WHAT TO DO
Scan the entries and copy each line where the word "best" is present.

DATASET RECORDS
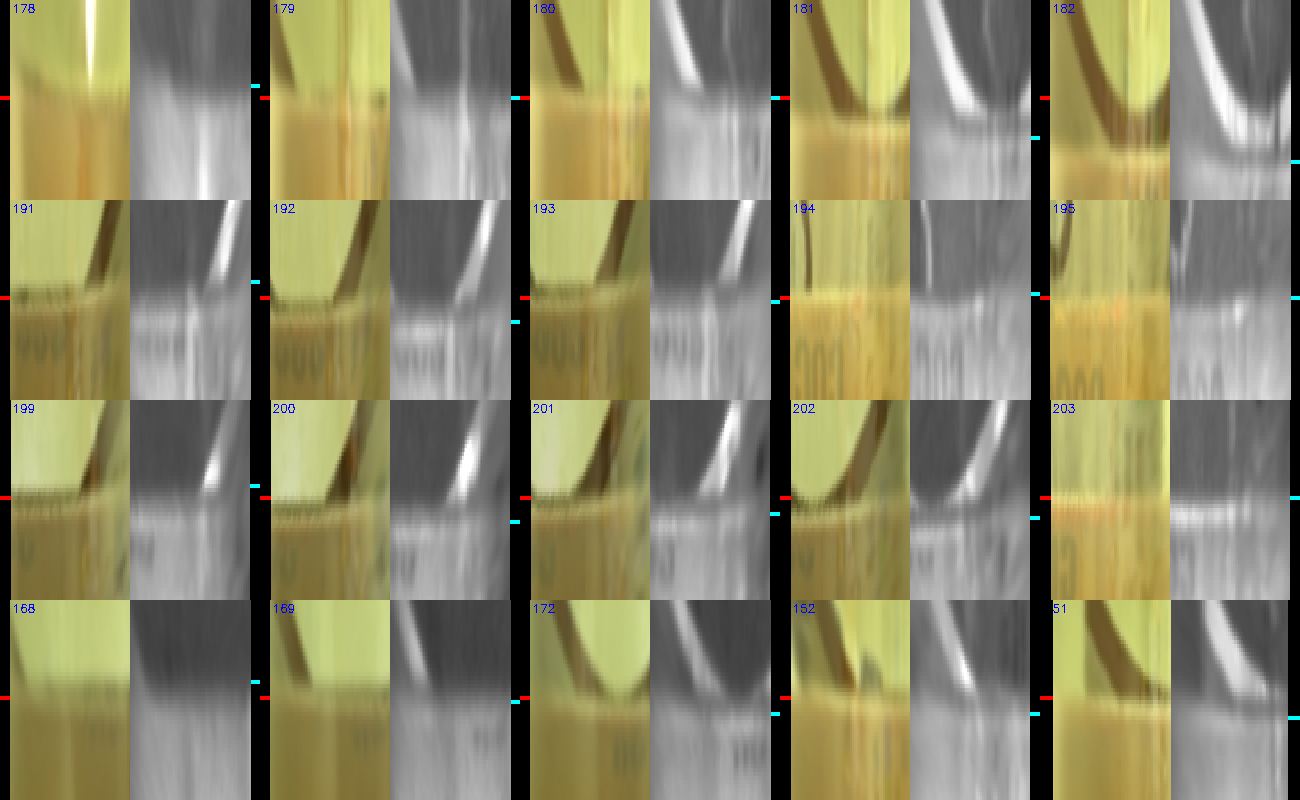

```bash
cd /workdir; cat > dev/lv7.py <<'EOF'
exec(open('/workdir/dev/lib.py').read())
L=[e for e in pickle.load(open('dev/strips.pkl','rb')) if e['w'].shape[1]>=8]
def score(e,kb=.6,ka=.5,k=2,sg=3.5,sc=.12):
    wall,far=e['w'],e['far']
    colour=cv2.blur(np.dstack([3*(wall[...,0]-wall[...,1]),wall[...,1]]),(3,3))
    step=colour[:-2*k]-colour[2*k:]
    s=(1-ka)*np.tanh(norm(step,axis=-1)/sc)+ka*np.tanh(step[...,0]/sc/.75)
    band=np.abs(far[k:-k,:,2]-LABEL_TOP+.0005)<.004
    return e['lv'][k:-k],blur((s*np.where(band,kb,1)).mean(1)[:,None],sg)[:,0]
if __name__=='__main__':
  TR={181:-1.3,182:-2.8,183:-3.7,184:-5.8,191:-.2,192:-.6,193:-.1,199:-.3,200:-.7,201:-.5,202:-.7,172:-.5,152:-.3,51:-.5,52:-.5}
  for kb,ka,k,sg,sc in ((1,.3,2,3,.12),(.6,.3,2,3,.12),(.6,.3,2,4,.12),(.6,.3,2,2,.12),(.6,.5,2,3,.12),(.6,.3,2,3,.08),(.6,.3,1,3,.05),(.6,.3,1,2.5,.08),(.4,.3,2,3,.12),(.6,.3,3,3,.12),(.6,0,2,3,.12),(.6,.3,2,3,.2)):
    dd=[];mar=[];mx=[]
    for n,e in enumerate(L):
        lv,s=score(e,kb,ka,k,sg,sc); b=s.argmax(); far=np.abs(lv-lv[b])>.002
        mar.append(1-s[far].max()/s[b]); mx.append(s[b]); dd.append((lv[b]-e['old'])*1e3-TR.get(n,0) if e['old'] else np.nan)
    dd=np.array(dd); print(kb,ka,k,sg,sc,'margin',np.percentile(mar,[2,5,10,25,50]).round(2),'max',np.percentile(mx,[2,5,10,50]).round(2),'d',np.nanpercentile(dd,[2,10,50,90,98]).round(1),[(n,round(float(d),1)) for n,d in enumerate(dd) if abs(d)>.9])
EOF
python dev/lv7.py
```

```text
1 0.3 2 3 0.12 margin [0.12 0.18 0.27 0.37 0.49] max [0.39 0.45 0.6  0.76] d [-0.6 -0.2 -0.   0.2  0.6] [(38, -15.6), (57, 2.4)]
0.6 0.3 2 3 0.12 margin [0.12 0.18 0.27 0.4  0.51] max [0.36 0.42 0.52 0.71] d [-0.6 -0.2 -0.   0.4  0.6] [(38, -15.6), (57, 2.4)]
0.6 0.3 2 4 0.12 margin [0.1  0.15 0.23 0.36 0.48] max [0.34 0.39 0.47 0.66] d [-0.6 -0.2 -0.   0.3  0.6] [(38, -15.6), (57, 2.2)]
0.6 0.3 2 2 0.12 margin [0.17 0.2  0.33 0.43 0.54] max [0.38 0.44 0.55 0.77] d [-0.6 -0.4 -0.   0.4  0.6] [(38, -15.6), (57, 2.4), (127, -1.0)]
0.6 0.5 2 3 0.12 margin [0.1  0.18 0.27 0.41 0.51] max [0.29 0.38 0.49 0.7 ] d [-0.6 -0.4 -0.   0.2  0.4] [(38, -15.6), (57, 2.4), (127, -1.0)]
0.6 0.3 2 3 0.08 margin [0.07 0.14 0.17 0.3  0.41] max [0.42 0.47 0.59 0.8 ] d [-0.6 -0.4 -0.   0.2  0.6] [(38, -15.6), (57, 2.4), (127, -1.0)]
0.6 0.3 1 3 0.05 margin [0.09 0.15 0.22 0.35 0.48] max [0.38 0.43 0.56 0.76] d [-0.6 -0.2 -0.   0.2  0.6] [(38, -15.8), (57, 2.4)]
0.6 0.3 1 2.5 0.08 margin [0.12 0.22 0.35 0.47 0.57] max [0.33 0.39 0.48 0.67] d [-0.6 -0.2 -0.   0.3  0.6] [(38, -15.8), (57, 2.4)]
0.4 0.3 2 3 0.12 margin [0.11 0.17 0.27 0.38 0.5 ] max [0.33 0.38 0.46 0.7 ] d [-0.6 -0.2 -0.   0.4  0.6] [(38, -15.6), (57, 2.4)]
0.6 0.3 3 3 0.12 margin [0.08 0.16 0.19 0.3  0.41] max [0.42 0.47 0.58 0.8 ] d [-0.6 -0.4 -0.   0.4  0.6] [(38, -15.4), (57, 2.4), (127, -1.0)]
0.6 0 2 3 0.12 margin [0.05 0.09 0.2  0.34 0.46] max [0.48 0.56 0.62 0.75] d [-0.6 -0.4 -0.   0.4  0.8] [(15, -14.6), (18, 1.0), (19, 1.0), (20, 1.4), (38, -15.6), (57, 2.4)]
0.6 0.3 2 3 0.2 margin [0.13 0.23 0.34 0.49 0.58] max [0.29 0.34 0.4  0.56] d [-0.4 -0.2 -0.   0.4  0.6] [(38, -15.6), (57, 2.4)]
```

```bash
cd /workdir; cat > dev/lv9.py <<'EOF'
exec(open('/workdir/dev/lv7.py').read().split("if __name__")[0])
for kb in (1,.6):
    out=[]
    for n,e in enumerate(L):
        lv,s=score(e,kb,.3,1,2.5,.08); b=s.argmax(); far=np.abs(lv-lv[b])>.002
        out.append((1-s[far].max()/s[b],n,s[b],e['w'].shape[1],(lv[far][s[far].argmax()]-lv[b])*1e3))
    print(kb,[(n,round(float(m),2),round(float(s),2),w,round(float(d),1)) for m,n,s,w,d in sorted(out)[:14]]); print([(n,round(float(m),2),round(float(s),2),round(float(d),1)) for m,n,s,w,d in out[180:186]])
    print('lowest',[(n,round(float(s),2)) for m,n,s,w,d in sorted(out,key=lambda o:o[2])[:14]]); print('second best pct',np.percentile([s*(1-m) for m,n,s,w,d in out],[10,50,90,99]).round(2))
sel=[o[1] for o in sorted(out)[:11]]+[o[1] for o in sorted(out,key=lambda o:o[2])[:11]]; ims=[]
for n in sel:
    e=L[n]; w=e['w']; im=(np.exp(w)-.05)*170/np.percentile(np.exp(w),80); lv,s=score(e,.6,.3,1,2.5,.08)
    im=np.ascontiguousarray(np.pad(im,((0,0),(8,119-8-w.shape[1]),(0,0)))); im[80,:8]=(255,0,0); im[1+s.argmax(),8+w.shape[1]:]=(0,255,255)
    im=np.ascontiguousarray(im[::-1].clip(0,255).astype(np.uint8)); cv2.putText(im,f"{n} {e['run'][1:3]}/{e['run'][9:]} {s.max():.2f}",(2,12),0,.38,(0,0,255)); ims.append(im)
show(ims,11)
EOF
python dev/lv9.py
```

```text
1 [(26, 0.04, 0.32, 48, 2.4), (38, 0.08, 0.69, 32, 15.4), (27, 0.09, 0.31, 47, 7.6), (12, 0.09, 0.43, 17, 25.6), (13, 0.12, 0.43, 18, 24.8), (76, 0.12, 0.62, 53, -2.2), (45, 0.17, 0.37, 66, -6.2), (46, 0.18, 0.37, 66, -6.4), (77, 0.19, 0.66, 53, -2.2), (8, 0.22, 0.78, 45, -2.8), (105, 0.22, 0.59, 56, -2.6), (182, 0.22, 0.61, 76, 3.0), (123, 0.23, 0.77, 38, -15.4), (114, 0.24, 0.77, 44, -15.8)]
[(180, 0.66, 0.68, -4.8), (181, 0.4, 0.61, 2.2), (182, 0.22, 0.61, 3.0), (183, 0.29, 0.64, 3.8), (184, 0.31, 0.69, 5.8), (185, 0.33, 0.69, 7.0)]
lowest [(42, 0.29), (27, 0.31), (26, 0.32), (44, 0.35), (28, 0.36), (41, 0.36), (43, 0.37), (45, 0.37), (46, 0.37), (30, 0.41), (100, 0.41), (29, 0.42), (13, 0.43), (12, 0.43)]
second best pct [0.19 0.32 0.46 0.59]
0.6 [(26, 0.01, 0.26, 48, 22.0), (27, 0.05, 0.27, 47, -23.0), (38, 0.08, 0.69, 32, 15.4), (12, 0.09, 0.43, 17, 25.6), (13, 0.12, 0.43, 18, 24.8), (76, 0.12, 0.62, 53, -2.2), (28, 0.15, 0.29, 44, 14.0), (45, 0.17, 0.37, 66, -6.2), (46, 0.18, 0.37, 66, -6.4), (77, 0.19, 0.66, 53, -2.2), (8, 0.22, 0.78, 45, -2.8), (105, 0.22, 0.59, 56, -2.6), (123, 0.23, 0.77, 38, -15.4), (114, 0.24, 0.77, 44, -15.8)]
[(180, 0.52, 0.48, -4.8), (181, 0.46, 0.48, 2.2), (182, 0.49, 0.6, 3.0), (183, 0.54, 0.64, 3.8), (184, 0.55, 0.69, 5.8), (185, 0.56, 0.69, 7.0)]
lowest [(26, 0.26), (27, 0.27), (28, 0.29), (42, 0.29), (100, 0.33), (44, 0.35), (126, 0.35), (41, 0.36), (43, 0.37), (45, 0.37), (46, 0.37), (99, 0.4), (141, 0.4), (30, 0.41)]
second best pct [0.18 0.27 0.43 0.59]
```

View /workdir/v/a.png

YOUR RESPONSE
    print('lowest',[(n,round(float(s),2)) for m,n,s,w,d in sorted(out,key=lambda o:o[2])[:14]]); print('second best pct',np.percentile([s*(1-m) for m,n,s,w,d in out],[10,50,90,99]).round(2))
second best pct [0.19 0.32 0.46 0.59]
second best pct [0.18 0.27 0.43 0.59]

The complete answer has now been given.